Antioxidant and cholinesterase inhibitory activity of a new peptide from Ziziphus jujuba fruits

Abstract

Antioxidant agents and cholinesterase inhibitors are the foremost drugs for the treatment of Alzheimer's disease (AD). In this study, a new peptide from Ziziphus jujuba fruits was investigated for its inhibitory activity against acetylcholinesterase (AChE) and butyrylcholinesterase (BChE) enzymes as well as antioxidant activity. This peptide was introduced as a new peptide and named Snakin-Z. The Snakin-Z displayed considerable cholinesterase inhibition against AChE and BChE. The half maximal inhibitory concentration (IC50) values of Snakin-Z against AChE and BChE are 0.58 ± 0.08 and 0.72 ± 0.085 mg/mL, respectively. This peptide has 80% enzyme inhibitory activity on AChE and BChE at 1.5 mg/mL. The Snakin-Z also had the high antioxidant activity (IC50 = 0.75 ± 0.09 mg/mL). Thus, it is suggested that Snakin-Z may be beneficial in the treatment of AD. However, more detailed researches are still required as in vivo testing its anticholinesterase and antioxidant activities.
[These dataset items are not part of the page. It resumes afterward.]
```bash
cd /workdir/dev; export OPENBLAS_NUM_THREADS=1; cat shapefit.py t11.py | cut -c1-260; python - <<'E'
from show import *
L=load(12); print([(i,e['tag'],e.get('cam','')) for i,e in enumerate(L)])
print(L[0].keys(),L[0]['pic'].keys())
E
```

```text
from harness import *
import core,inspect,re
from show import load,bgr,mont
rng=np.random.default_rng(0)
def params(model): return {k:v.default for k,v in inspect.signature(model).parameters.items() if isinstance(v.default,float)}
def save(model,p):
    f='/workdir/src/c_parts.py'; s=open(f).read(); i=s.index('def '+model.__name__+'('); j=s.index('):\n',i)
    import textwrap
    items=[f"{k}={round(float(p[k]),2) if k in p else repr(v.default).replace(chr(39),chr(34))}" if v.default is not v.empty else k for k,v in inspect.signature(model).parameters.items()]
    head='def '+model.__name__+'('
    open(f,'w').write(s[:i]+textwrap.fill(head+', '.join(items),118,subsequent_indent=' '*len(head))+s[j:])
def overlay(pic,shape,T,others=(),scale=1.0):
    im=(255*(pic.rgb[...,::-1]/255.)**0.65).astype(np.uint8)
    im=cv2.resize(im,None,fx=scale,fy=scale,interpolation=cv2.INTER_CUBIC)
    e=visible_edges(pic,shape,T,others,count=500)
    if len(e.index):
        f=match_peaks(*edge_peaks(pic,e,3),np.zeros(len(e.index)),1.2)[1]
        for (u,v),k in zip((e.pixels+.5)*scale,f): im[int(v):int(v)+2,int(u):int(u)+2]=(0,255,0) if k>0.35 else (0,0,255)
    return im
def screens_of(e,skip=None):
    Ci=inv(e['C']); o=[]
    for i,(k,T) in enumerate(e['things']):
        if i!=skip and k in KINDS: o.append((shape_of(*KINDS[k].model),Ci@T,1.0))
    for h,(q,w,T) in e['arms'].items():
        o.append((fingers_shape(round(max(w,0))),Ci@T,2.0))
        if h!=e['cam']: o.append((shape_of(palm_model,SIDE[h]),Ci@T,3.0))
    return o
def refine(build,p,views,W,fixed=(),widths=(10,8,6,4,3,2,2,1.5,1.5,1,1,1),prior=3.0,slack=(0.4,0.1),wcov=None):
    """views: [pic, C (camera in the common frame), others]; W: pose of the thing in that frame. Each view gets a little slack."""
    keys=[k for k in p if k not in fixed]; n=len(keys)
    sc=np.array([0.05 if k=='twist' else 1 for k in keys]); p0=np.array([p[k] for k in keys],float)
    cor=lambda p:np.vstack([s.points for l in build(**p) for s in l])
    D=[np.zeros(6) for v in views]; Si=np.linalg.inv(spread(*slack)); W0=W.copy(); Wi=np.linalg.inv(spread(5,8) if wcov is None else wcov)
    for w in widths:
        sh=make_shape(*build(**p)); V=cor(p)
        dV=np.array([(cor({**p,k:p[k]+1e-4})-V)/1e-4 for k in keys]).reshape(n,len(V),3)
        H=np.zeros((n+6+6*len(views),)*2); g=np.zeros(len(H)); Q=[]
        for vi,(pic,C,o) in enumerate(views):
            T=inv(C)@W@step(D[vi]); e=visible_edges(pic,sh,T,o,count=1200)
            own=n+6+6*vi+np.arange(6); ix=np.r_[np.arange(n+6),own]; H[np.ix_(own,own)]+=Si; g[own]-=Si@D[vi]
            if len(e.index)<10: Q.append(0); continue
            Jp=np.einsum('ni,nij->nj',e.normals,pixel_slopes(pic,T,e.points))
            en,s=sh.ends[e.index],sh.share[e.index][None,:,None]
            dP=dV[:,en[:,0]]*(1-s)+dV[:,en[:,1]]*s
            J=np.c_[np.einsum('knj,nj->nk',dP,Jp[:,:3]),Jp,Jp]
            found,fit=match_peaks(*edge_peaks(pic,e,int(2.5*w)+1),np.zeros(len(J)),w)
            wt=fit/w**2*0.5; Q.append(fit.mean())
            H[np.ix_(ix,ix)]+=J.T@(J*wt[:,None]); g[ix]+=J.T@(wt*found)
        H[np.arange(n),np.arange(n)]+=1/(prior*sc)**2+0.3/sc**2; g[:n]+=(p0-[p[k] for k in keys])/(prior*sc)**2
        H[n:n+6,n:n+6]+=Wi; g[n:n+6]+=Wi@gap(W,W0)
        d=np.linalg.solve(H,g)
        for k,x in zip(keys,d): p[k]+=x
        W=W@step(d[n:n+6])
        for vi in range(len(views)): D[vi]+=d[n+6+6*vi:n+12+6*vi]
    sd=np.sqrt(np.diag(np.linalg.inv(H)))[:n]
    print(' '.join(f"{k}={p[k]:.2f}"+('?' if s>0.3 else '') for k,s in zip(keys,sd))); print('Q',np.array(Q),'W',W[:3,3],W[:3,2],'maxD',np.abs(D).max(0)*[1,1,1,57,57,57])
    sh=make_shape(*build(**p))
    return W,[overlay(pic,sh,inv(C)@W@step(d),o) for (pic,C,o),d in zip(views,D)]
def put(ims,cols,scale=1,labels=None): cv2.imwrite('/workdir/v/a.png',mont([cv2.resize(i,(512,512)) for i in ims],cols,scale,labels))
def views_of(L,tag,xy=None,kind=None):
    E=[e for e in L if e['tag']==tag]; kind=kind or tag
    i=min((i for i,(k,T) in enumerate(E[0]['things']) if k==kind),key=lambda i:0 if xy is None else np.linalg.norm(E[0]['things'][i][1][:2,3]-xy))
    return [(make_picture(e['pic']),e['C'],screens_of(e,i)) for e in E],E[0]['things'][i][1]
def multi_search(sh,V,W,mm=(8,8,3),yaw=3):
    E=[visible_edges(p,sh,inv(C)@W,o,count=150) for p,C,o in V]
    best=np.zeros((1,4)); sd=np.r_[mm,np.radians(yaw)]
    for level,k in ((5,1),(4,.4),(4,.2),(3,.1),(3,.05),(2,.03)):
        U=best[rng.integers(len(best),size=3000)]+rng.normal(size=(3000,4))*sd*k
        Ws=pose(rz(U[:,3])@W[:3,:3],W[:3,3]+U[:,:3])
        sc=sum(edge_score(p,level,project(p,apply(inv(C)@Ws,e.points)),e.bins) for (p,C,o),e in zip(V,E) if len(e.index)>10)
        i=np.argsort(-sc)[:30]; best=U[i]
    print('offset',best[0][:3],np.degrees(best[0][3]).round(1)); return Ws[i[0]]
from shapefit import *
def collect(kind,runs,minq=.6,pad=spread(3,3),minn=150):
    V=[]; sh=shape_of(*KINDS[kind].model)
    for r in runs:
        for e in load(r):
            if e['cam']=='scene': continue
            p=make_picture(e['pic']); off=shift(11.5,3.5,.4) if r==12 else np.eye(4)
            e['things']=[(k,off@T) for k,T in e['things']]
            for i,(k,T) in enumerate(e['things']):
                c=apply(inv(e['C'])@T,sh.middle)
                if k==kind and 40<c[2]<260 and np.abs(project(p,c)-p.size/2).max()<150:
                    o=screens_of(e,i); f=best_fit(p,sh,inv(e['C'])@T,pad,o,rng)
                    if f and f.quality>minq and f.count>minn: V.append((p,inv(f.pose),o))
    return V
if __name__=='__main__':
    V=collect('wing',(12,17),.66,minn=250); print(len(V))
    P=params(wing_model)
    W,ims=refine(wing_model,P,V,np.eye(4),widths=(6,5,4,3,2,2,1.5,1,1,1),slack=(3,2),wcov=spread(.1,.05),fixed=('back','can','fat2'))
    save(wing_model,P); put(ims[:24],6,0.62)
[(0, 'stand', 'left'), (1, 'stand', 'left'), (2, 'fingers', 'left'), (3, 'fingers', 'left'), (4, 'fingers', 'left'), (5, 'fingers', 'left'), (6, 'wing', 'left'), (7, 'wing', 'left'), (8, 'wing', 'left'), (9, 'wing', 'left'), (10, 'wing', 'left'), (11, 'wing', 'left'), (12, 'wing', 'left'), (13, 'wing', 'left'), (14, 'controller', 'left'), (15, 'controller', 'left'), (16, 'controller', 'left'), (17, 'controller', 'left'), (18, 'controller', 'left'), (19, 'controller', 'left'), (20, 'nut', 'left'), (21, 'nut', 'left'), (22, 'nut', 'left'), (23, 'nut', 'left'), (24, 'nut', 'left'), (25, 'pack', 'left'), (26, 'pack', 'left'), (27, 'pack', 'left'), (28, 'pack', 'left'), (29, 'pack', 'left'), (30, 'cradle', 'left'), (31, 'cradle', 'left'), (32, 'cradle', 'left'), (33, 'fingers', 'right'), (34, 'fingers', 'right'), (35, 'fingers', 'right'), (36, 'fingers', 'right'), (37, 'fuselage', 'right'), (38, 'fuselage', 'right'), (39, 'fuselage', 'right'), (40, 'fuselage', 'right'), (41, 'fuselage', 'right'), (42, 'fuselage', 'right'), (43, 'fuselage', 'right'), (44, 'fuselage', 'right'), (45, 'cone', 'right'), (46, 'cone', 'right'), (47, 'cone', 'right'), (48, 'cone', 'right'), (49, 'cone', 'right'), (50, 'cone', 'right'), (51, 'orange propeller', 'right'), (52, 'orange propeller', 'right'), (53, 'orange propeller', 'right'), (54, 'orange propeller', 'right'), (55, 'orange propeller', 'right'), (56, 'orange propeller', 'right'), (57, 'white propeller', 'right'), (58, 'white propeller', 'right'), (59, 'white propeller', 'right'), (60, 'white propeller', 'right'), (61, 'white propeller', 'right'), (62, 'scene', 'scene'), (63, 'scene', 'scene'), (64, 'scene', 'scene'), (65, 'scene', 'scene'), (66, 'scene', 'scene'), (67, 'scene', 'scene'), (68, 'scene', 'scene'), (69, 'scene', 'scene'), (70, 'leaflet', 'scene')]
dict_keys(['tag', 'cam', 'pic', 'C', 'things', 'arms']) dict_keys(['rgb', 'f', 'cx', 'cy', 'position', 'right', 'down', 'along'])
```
Keywords: Alzheimer’s disease; Ziziphus jujuba fruits; acetylcholinesterase; antioxidant; butyrylcholinesterase.

Figure 1.

Purification of peptides from Zizyphus jujuba fruit. A, Sephadex G-50 gel filtration of plant extract was applied on a Sephadex G-50 column equilibrated with phosphate buffer (0.1 mol/L, pH 6.0). B, The peak 4 (indicated with asterisk), with anticholinesterase activity from Sephadex G-50, was further purified on a C18 reverse phase-high-performance liquid chromatography (RP-HPLC) column. A 400-μL aliquot of filtrated extract from gel filtration was loaded onto a semipreparative C18 reverse phase column. Elution was performed using solution A (0.1% TFA in water), combined with a 5% to 65% gradient of solution B (0.098% TFA in acetonitrile) over a period of 70 minutes, at a flow rate of 1 mL/min. The absorbance was monitored at 220 nm, and the fractions were tested for anticholinesterase activity. The active peak has been indicated by an arrow. This peak was named Z (Zizyphus jujuba). TFA indicates trifluoroacetic acid.

Figure 2.

DPPH radical scavenging activity (%) of Snakin-Z from Ziziphus jujuba fruits. butylated hydroxyanisole (BHA) is positive control.

Figure 3.

Acetylcholinesterase (AChE) and butyrylcholinesterase (BChE) inhibitory activities (%) of Snakin-Z from Ziziphus jujuba fruits.

Figure 4.

Tricine-SDS-PAGE of raw extract (1), active fraction (peak 4) from gel filtration column (2), purified peptide from C18 reverse phase-high-performance liquid chromatography (RP-HPLC) column (3), and size marker (4). A, Trypsinogen (23 kDa); B, lysozyme (14 kDa); and C, insulin (5.8 kDa).

Figure 5.

Identification of the molecular mass and amino acid sequence of the new peptide from the fruit of Ziziphus jujube using matrix-assisted laser desorption/ionization time of flight (MALDI-TOF) spectrometer.

Figure 6.

The alignment and phylogenetic tree of Snakin-Z. A, The alignment of amino acid sequences of Snakin-Z with the sequences of other antimicrobial peptides. The alignment was carried out with CLC Main Work Bench Ver.5.5 software. B, Phylogenetic tree of Snakin-Z. Amino acid sequences of the 10 reference peptides obtained from the APD database were incorporated into the tree using the neighbor-joining method. The name of each sequence is typed at the end of the corresponding branch. Reliability of the tree was assessed by bootstrap analysis with 100 replications. The substitutions per amino acid position are typed above each branch.